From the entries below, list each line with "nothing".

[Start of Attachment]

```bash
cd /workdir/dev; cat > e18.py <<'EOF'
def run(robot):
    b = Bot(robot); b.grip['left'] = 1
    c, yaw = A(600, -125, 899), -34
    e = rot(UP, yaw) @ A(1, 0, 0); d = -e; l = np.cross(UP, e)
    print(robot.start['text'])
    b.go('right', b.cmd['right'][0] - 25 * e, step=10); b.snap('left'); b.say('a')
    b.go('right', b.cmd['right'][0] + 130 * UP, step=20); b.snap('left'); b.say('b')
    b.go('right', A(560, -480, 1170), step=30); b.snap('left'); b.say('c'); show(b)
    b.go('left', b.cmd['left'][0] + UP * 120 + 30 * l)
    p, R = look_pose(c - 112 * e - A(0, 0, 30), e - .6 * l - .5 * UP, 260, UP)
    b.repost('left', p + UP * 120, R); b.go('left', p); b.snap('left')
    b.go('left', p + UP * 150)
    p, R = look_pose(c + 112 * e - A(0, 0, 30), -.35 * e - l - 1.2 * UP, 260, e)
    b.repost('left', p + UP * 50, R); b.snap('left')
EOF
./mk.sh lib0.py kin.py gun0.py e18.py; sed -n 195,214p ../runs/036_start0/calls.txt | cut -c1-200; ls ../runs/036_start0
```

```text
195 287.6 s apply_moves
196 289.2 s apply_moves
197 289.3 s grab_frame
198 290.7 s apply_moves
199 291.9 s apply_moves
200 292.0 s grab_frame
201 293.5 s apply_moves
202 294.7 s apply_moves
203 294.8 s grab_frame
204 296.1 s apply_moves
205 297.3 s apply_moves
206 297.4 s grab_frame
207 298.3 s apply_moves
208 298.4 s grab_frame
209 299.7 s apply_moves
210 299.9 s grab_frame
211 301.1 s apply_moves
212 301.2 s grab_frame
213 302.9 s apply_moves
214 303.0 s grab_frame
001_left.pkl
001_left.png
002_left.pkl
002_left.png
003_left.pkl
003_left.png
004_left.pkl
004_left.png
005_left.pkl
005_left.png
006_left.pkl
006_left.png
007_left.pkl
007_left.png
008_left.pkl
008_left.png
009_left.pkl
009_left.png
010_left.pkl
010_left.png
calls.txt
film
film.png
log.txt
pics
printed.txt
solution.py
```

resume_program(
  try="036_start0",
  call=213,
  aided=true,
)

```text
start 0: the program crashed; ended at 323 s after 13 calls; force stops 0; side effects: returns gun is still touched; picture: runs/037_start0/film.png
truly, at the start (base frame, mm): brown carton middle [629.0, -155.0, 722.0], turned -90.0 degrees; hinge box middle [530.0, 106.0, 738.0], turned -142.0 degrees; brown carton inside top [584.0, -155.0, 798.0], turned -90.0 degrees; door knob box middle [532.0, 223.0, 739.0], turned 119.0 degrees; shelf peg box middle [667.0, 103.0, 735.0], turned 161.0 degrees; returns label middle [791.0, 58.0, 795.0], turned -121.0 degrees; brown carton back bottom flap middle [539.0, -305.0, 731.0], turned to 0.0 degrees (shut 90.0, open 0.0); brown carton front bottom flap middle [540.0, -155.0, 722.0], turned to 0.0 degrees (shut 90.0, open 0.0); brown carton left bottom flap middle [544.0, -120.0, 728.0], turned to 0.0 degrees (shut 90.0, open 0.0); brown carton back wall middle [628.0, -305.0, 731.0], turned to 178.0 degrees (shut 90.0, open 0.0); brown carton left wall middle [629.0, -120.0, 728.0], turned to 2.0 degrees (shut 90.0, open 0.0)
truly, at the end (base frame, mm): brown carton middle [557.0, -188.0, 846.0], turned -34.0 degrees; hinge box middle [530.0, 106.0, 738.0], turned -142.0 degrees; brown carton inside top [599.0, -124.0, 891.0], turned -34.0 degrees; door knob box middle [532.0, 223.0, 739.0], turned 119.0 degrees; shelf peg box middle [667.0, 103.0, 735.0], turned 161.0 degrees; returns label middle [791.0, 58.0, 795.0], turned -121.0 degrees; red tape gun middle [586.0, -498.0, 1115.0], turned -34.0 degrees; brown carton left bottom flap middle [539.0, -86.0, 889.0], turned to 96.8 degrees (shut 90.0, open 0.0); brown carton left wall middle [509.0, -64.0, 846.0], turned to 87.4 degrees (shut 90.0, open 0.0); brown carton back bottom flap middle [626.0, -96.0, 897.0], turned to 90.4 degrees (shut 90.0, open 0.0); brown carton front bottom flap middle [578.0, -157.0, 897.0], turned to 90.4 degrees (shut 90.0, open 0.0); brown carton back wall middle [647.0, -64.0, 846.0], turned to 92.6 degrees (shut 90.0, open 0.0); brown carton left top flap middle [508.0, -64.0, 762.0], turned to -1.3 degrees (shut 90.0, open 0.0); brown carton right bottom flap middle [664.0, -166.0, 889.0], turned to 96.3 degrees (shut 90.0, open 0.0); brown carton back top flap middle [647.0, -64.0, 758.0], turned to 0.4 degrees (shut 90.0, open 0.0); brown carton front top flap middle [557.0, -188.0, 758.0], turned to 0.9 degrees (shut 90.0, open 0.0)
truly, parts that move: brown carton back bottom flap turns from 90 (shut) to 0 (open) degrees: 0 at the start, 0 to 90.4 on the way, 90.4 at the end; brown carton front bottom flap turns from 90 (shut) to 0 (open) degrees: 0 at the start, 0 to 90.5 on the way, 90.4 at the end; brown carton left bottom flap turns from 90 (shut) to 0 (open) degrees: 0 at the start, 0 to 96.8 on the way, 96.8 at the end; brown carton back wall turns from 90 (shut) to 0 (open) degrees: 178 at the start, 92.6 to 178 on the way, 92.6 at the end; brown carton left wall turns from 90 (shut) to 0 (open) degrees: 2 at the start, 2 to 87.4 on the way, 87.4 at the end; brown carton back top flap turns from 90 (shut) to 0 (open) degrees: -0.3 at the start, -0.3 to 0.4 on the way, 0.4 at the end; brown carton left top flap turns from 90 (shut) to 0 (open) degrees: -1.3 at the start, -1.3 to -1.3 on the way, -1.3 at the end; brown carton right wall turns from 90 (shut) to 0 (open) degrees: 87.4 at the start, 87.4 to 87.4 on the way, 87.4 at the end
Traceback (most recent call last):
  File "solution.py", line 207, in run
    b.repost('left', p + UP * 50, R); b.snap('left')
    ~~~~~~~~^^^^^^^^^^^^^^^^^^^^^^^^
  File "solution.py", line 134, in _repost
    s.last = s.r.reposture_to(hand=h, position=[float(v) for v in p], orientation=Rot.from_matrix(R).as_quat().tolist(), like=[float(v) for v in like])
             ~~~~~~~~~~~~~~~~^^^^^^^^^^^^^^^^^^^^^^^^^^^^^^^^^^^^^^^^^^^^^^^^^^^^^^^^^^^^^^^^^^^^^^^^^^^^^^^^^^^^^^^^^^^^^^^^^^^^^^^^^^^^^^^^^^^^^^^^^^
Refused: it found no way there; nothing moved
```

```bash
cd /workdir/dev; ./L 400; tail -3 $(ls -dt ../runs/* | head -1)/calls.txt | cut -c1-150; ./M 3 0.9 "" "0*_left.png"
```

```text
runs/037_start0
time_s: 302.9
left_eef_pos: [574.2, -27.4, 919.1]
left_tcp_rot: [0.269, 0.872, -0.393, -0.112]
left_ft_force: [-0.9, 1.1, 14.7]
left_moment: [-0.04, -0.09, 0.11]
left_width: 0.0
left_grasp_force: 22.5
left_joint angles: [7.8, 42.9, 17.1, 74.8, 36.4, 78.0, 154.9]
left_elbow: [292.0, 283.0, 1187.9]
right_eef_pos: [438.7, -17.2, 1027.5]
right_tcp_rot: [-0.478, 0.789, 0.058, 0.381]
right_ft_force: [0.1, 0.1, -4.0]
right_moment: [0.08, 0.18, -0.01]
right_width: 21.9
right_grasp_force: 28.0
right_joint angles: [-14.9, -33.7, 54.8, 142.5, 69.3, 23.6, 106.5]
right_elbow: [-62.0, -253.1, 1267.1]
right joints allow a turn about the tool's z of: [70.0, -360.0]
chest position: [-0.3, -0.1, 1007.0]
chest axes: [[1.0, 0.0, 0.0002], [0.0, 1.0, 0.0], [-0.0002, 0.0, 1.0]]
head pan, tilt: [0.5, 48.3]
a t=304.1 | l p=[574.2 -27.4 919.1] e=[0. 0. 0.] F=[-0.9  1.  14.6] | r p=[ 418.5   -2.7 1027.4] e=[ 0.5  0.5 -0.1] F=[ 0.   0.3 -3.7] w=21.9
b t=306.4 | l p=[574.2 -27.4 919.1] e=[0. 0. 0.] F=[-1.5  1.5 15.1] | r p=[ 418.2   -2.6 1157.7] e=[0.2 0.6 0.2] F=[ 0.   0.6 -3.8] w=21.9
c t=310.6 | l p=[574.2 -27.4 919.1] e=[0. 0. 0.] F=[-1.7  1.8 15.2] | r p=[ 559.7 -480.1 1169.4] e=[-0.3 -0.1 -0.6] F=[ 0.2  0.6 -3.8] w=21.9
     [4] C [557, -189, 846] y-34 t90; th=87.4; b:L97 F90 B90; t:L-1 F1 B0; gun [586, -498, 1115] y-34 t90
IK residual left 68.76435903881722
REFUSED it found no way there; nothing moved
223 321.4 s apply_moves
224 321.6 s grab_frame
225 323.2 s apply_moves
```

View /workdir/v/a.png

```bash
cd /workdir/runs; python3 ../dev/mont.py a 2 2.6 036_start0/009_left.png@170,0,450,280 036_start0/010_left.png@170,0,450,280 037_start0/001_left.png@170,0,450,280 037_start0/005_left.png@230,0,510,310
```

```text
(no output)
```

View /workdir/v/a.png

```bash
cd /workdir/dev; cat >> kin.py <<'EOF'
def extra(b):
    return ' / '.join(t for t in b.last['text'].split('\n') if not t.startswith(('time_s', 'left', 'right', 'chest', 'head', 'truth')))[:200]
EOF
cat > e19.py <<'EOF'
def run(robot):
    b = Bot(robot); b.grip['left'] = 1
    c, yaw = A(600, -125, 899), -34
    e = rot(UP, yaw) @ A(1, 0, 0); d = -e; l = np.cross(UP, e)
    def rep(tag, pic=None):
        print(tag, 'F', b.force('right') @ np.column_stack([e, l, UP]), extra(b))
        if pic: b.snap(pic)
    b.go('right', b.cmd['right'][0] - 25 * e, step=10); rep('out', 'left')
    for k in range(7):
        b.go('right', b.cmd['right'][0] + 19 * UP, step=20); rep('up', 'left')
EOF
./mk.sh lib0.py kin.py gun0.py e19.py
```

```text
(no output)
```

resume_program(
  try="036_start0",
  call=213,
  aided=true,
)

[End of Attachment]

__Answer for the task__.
Refused: it found no way there; nothing moved
REFUSED it found no way there; nothing moved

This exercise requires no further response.